Revenues at card retailer Moonpig more than doubled in the year to April, but its shares fell after parts of its latest forecast fell short of expectations. 

Moonpig benefited from lockdowns, as shop closures and a ban on social gatherings prompted people to send cards and gifts instead. The company floated with a £1.2bn valuation in early February. 

In its first full-year results since its initial public offering, Moonpig reported a 113 per cent rise in revenues to £368m in the year to April. That was above consensus forecasts of £351m thanks to a slower easing of restrictions than anticipated. About a quarter of revenues came from new customers during the year.

Profits before exceptional items jumped from £33.2m to £74.6m, although IPO costs and share-based payment schemes meant that statutory pre-tax profit of £32.9m was only slightly higher than the previous year.

Margins at the core Moonpig business also shrank during the year as the company used promotions “to drive migration to the app and to incentivise reminder setting”, although they increased at the smaller Greetz operation in the Netherlands.

Moonpig’s shares, which floated at 350p and peaked at 488p in early June, fell 6 per cent in morning trading in London to 399p. Jonathan Pritchard, at Peel Hunt, said some in the market had been hoping for a bigger upgrade to guidance for the current year.

Moonpig expects revenues of £250m to £260m for the current year, below last year’s pandemic-boosted high but a 45 to 50 per cent increase on 2020 sales. It had previously forecast a 34 to 38 per cent increase on pre-pandemic levels.

“When your starting point is five times sales and 45 times earnings you need to do a bit better than ‘moderately ahead’,” said Pritchard, referring to Moonpig’s outlook statement.

Such highly rated shares “need the constant oxygen of upgrades”, he added.

Chief executive Nickyl Raithatha said that as conventional card shops reopened and restrictions on socialising were lifted, customers had purchased cards less frequently than they did during full lockdowns.

He added that the company had expected that purchase frequency, a key metric, would fall. “But we’ve seen a slower drop than expected”.

“We still believe purchase frequency will be higher after the pandemic than before it . . . we are very confident that our share of the overall card market will grow,” he added.

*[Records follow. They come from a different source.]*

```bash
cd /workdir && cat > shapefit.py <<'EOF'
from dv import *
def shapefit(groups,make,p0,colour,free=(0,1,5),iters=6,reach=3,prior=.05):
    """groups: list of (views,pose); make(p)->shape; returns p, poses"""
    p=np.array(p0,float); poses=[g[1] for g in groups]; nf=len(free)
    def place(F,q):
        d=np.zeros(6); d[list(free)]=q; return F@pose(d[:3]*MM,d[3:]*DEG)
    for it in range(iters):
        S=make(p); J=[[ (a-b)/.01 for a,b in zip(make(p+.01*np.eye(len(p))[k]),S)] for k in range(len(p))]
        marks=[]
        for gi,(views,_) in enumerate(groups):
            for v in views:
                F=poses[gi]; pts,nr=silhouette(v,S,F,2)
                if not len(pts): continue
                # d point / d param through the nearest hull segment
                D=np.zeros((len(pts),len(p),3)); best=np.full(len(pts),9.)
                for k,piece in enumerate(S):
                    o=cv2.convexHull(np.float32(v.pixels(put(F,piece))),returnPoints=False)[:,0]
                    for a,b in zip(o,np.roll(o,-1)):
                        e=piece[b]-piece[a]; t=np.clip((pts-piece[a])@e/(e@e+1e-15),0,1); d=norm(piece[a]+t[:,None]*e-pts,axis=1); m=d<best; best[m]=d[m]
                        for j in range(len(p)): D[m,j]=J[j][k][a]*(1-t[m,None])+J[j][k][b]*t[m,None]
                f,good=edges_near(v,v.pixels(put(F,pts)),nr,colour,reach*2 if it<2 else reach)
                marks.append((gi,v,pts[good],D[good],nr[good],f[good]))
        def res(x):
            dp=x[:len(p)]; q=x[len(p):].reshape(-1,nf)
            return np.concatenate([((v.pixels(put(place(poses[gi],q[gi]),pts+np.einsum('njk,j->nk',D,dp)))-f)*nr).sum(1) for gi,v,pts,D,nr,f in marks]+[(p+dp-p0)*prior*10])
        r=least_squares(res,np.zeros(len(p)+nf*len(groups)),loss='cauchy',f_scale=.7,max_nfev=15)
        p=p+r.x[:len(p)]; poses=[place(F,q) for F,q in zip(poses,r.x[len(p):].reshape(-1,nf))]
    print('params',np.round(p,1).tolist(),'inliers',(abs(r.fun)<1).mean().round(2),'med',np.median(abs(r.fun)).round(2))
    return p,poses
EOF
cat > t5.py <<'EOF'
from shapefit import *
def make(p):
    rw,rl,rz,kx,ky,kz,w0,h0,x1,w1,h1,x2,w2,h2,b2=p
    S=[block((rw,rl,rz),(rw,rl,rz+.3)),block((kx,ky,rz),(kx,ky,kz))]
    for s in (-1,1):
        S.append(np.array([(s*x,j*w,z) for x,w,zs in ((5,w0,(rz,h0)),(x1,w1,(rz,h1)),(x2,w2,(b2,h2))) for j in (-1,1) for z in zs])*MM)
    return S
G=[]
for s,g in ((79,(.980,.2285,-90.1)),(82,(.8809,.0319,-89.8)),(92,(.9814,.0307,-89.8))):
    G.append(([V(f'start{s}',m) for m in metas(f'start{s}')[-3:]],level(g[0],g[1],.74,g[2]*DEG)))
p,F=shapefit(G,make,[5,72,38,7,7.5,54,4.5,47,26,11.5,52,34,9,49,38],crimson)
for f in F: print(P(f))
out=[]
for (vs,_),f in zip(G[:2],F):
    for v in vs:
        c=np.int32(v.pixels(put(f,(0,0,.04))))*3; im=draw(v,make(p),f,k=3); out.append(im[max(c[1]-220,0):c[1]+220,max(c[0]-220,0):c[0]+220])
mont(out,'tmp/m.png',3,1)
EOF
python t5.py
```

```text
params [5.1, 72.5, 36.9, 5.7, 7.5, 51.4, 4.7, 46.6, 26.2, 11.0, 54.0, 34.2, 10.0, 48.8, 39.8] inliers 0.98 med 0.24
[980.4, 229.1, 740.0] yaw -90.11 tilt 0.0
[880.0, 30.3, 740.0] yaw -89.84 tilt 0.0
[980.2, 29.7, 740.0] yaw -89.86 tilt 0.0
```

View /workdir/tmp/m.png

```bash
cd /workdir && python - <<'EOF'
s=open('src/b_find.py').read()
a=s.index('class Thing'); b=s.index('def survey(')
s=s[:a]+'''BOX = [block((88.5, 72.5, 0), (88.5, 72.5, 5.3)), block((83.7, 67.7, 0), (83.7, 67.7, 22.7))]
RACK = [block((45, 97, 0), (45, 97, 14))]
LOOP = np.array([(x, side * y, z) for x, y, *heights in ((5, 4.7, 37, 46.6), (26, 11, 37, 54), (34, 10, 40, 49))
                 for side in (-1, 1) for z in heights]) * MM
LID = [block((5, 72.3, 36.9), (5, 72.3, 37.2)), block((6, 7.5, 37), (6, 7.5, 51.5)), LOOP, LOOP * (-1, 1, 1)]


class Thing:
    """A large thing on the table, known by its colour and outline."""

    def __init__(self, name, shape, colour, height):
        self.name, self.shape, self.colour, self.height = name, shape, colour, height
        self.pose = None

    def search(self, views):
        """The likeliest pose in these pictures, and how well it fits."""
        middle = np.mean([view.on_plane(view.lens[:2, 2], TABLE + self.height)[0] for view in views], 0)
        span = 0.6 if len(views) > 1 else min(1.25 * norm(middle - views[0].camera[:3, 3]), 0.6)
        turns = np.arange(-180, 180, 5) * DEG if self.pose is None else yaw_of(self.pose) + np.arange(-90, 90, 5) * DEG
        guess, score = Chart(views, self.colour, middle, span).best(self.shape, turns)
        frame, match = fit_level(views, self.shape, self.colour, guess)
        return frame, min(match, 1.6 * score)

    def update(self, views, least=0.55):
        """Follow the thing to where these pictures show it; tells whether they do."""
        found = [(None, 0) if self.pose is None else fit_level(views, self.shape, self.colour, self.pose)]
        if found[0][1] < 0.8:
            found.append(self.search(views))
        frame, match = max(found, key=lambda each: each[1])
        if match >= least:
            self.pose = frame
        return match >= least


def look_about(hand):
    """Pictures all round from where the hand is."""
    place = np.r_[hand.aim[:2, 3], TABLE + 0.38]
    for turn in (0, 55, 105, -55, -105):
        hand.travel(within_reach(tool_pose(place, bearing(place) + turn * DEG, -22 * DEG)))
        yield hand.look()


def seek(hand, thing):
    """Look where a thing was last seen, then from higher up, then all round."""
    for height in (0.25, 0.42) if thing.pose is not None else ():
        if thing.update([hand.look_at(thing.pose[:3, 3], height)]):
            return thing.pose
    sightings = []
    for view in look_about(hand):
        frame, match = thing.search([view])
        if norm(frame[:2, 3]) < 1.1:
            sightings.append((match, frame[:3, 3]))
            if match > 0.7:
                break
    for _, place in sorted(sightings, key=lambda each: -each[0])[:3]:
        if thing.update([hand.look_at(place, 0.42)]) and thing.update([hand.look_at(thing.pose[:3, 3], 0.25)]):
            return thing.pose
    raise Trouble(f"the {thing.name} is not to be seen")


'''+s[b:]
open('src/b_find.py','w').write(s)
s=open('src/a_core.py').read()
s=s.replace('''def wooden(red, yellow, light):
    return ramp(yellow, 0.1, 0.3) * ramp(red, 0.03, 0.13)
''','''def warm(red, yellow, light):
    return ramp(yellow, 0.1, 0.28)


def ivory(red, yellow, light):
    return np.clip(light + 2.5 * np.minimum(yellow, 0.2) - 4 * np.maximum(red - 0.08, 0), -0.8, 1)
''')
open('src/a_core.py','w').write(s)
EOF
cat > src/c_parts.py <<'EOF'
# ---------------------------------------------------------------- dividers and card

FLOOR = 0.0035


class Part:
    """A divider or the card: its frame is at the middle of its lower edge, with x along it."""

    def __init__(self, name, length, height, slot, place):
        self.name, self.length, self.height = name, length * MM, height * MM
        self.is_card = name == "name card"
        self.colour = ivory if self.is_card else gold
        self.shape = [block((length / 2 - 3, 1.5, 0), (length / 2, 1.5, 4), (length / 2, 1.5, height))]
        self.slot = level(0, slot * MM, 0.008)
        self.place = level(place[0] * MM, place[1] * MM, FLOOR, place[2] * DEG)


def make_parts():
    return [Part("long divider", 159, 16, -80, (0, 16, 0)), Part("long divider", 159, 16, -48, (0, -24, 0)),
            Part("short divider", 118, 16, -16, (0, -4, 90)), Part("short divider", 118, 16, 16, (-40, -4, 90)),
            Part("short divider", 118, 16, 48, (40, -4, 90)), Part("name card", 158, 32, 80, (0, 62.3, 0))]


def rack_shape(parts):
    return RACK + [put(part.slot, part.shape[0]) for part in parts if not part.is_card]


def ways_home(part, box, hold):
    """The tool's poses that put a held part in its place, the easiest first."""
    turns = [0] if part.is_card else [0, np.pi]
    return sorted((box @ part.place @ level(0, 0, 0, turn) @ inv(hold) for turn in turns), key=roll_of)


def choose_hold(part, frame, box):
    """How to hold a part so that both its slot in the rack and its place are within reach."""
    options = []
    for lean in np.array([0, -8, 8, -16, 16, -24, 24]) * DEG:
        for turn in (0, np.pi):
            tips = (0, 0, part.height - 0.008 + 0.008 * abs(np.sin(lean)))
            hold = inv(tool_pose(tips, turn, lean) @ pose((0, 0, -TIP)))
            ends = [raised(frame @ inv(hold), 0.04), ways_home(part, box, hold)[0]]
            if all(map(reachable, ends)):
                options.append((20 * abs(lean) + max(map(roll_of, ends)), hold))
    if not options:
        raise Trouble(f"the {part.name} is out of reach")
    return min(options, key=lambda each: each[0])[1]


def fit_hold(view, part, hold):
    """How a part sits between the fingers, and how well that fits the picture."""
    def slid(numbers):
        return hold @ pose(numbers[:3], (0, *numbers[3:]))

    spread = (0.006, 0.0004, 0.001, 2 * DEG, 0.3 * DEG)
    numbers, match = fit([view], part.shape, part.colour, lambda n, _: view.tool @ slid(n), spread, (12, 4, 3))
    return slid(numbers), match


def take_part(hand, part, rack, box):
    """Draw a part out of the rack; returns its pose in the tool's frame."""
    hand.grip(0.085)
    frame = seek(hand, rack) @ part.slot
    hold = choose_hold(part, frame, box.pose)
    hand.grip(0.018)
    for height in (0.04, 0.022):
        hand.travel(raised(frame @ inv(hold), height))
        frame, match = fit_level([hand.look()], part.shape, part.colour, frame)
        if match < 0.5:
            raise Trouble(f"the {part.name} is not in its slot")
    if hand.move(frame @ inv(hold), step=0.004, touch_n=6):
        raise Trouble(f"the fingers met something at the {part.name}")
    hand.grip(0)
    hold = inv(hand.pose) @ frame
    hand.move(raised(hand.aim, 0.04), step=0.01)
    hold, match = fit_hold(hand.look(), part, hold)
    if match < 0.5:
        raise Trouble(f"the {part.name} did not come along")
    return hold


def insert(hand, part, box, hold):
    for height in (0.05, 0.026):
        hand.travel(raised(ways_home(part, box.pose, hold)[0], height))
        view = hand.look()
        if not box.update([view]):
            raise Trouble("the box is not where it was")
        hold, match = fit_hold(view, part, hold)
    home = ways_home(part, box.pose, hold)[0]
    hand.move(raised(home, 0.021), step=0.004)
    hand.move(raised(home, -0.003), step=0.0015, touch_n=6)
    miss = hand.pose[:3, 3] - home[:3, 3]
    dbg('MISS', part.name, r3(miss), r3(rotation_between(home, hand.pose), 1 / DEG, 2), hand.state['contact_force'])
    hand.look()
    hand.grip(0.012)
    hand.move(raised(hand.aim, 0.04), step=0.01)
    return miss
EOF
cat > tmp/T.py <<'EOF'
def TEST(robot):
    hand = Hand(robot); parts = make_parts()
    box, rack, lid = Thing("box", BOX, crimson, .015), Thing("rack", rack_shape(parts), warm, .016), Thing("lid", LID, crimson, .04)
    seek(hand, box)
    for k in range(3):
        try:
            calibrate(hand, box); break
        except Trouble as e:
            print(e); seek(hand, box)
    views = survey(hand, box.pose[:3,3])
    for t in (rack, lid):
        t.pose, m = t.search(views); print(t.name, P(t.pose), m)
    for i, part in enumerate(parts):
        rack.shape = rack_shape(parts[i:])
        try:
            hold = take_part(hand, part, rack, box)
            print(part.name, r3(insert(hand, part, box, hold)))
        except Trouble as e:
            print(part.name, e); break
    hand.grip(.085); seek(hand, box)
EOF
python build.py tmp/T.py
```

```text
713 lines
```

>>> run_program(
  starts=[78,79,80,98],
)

In the run-up to the company’s IPO, Moonpig disclosed that customers bought an average of three cards a year from the company, out of an average annual total of 23 card purchases.

Raithatha also said that Moonpig’s historically strong customer retention looked set to continue, with customers acquired over the past year showing similar purchase patterns to previous groups.

But he added that the company would invest some of its sales growth in marketing and technology to “drive loyalty”.

He cited a month-long promotion that would allow recipients of a Moonpig gift to send a physical thank-you card to the sender free of charge as an example. “Obviously there is a cost to that, but it brings more people into the ecosystem,” he said.